Birkaç üniversite öğrencisi olarak içimizde birbirimize söylemeye cesaret edemediğimiz endişelerle birlikte “biz hazırız” yanıtını verip yolumuza devam ettik. Zor günlerimiz epeyce fazlaydı. Kimi zaman projelerimizi anlattığımız ve sponsorluk almaya çalıştığımız kurumlardan elimiz boş dönüp; birkaç ay sonra projelerimizin kendileri tarafından hayata geçirilerek sayfa sayfa reklamlarının yapıldığını gördük. Bunlarla birlikte harika işler de yaptık.
Kocaman bir “Hayal Akademisi” organize ettik mesela.
Tüm bir şehir birlikte hayal kuralım, konuşalım, tartışalım, öğrenelim, paylaşalım istedik. Benim de yaşam yolum bu proje ile değişti. Kocaeli’nin en büyük fuar alanı olan uluslar arası fuar alanında yüzlerce kişiyi misafir ettik.
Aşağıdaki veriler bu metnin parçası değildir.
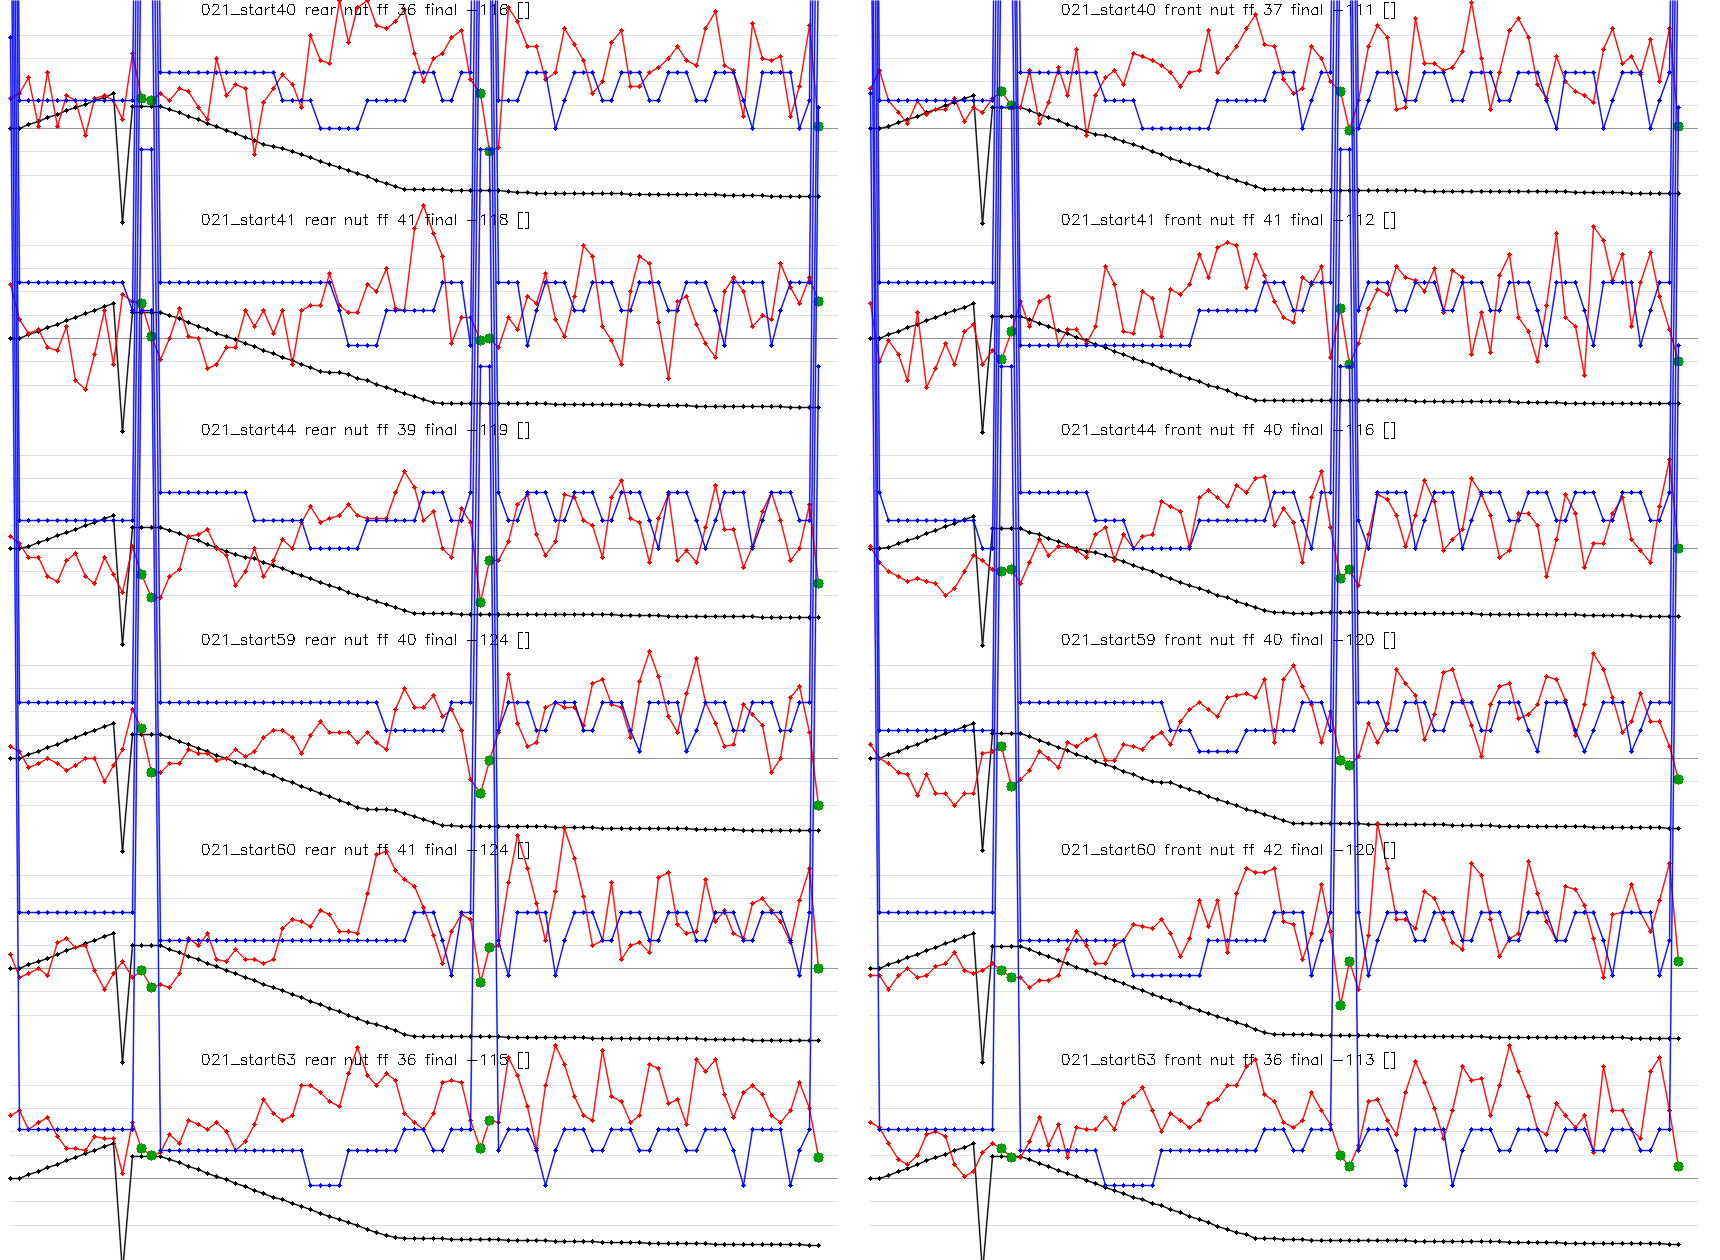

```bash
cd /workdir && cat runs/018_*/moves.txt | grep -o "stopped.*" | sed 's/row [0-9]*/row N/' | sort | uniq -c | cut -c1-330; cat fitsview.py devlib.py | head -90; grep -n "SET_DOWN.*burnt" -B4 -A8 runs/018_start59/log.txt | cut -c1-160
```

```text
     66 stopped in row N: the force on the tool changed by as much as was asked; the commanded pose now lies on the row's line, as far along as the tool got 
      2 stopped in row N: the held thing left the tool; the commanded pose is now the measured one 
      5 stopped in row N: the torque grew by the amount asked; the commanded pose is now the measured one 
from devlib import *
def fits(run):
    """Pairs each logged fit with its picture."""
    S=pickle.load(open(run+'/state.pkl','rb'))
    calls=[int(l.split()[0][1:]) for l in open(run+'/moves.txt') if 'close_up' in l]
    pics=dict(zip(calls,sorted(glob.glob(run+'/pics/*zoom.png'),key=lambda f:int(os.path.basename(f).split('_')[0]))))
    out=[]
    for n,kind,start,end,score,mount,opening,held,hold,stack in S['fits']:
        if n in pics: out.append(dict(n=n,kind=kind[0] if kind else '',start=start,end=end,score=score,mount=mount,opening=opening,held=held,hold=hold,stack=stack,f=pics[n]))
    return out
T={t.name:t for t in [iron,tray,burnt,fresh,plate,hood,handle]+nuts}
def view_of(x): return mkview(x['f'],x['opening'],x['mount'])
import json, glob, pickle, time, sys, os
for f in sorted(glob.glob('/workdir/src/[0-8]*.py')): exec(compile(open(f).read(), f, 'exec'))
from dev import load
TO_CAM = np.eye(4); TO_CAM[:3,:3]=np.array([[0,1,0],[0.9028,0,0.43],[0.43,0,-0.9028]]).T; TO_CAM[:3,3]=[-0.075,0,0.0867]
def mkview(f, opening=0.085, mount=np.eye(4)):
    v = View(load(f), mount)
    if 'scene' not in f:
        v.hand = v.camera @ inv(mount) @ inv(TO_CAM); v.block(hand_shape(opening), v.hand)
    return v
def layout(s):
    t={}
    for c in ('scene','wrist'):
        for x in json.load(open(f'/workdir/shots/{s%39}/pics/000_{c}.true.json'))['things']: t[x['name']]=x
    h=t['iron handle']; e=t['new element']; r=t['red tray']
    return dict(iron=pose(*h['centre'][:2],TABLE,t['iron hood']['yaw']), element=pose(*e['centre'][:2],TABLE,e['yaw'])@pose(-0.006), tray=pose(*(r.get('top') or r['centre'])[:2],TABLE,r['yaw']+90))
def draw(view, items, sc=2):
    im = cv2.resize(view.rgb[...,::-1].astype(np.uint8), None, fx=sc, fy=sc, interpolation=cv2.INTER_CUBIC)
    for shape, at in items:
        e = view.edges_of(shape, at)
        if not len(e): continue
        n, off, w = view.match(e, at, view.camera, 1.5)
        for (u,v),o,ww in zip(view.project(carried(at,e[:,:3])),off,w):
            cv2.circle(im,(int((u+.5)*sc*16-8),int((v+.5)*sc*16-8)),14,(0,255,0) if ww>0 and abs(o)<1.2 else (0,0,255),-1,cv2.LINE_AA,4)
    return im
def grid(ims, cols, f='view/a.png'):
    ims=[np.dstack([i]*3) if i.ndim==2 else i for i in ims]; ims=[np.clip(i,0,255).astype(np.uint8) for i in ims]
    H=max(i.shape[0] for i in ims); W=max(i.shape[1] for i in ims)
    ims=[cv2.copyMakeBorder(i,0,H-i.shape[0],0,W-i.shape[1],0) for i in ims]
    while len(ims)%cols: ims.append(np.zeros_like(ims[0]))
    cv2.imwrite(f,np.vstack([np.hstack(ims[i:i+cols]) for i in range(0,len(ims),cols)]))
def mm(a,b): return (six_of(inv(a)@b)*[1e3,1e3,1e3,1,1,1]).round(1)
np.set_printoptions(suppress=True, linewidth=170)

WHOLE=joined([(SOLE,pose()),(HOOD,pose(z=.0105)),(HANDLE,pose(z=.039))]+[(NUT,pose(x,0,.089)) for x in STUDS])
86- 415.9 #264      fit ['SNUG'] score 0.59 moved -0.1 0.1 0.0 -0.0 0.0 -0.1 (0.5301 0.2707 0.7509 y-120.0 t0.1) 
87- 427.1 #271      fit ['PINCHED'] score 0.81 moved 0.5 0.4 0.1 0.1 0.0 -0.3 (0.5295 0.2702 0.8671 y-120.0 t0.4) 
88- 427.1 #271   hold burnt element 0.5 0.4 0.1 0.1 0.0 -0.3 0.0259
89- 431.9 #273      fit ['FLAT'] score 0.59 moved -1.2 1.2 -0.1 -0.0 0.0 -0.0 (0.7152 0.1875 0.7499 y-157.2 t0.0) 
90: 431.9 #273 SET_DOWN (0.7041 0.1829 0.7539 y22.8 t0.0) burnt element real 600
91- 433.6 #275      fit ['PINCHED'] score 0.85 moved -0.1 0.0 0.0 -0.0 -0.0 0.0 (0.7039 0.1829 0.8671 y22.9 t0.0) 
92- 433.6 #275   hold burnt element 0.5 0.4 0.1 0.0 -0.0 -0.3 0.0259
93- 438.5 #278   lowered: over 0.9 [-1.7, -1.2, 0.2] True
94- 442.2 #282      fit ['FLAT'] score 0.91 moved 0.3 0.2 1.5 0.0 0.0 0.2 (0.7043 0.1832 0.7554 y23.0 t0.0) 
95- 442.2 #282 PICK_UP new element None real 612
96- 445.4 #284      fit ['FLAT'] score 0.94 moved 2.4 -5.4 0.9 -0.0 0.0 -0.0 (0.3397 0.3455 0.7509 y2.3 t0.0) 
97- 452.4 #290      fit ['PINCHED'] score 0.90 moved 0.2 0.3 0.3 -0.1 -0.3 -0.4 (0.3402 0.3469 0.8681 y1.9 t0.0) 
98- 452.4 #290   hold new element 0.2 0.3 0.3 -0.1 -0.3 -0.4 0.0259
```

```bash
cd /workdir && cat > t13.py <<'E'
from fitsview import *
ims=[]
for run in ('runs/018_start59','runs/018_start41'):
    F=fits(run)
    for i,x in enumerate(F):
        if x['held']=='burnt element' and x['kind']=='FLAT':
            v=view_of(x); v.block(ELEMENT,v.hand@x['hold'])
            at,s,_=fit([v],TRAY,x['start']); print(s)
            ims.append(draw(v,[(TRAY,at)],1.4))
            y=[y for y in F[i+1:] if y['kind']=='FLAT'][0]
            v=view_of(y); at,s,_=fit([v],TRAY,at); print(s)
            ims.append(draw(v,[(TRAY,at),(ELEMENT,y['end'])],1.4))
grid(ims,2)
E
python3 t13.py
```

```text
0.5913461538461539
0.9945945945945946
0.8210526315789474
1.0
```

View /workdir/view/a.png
Panellerden oluşan bu organizasyonda beni heyecanlandıran başlıklardan biri kişisel gelişim alanında gerçekleşecekti. Panel konuklarını araştırırken bir gazete haberi ile karşılaştım: “Türkiye’nin ilk Yönetici Koçlarından Rana Kaplan” bu cümleyi unutmam mümkün değil. O kadar ilgimi çekmişti ki koçluk kelimesi, hemen iletişim kurmaya karar verdim. Bundan on yıl önce koçluk denildiğinde akla çok az şey geliyordu ve şansımıza bu kişi tam da bizim bulunduğumuz Kocaeli’de yaşıyordu! Kendisine ulaştığımızda böyle bir projeye seve seve katkı sağlayacağını ifade etmişti koçumuz. Bu an itibariyle panelimizi şekillendirdik ve nefis bir oturum gerçekleştirdik. Çıkan herkes oturumun nasıl da akıcı, şahane ve ufuk açıcı olduğundan bahsediyordu. Bu zamana kadar yalnızca dışarıdan ilgimi çeken bu konu artık daha büyük bir merak konusu olmuştu benim için.
Merakım beni önce eğitim almaya yöneltti.

Eğitim sonrasında ise hayatımı kazanacağım mesleğimin koçluk olacağından emindim. Kazançtan kastımın maddi kazançlardan çok ötesi olduğunu söylemem gerekir.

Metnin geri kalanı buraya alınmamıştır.